A mando do Partido, foram construídos pombais em todas as empresas, para os quais designaram criadores amadores dentre os trabalhadores — e esses foram, portanto, dispensados de todas as outras funções. Ativistas urbanos criavam milhares de pássaros nos clubes de bairro, forragem para pombos era vendida nas praças da cidade e algumas ruas principais tinham até uma placa com os dizeres "Cuidado com os pombos" — ali, o limite de velocidade era de 5 km por hora.
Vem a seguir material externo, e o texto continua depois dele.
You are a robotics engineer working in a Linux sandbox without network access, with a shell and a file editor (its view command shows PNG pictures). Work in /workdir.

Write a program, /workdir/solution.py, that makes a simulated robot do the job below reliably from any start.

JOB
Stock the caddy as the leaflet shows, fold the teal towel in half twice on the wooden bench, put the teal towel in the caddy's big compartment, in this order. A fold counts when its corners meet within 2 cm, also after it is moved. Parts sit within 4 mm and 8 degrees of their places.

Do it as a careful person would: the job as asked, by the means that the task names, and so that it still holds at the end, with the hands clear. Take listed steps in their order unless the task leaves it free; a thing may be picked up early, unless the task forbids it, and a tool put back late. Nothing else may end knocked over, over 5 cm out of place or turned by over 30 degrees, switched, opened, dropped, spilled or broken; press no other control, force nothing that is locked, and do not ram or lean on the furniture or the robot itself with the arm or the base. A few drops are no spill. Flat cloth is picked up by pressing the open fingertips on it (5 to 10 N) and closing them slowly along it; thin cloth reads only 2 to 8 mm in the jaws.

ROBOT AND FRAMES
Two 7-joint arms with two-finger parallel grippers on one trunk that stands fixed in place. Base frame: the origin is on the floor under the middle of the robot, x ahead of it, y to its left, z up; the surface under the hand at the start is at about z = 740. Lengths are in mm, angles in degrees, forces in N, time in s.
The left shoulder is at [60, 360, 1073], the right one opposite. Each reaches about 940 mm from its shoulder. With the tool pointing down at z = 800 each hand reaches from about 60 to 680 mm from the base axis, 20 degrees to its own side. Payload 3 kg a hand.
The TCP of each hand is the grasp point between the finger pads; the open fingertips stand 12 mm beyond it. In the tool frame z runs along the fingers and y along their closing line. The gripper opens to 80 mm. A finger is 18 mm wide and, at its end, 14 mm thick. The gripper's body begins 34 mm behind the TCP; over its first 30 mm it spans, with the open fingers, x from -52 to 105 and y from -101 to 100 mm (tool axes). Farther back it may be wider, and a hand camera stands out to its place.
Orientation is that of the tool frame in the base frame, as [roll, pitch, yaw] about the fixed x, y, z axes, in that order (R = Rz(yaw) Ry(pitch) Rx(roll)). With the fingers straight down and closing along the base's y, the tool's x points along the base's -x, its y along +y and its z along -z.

Em 28 de julho de 1957, 34 mil pombos voaram para os céus em Moscou durante a abertura do Festival da Juventude. O objetivo foi alcançado.

Maçonaria dos pombos

O voo dos pombos se tornou tradição para todos os grandes festivais e eventos: milhares de pombos foram soltos durante as Olimpíadas de 1980, o Festival da Juventude de 1985, os Jogos da Boa Vontade de 1986 etc.

Mas até a columbofilia ganhou um estereótipo de gênero e passou a ser considerada uma atividade exclusivamente masculina. Os homens então se reuniam nos pombais com bebidas alcoólicas e nenhuma mulher aparecia por lá.

Porém, mesmo no auge de sua popularidade, nos anos 1980, a criação de pombos era considerada uma espécie de excentricidade. Em 1985, estreou nos cinemas soviéticos o filme “Amor e Pombos”, de Vladímir Menchov, que retratava esse fenômeno.

Os criadores de pombos em Moscou eram muitos: eles competiam, tentavam superar seus vizinhos no número de aves, na quantidade de raças raras e na velocidade das aves. Também havia roubos: ou as aves eram retiradas dos quintais ou era enviada uma ave a um pombal de outro proprietário que voltava trazendo outras consigo.

O fim da obsessão por pombos chegou com a queda da URSS. Mas até hoje é possível ver o pombais soviéticos em alguns pátios de Moscou.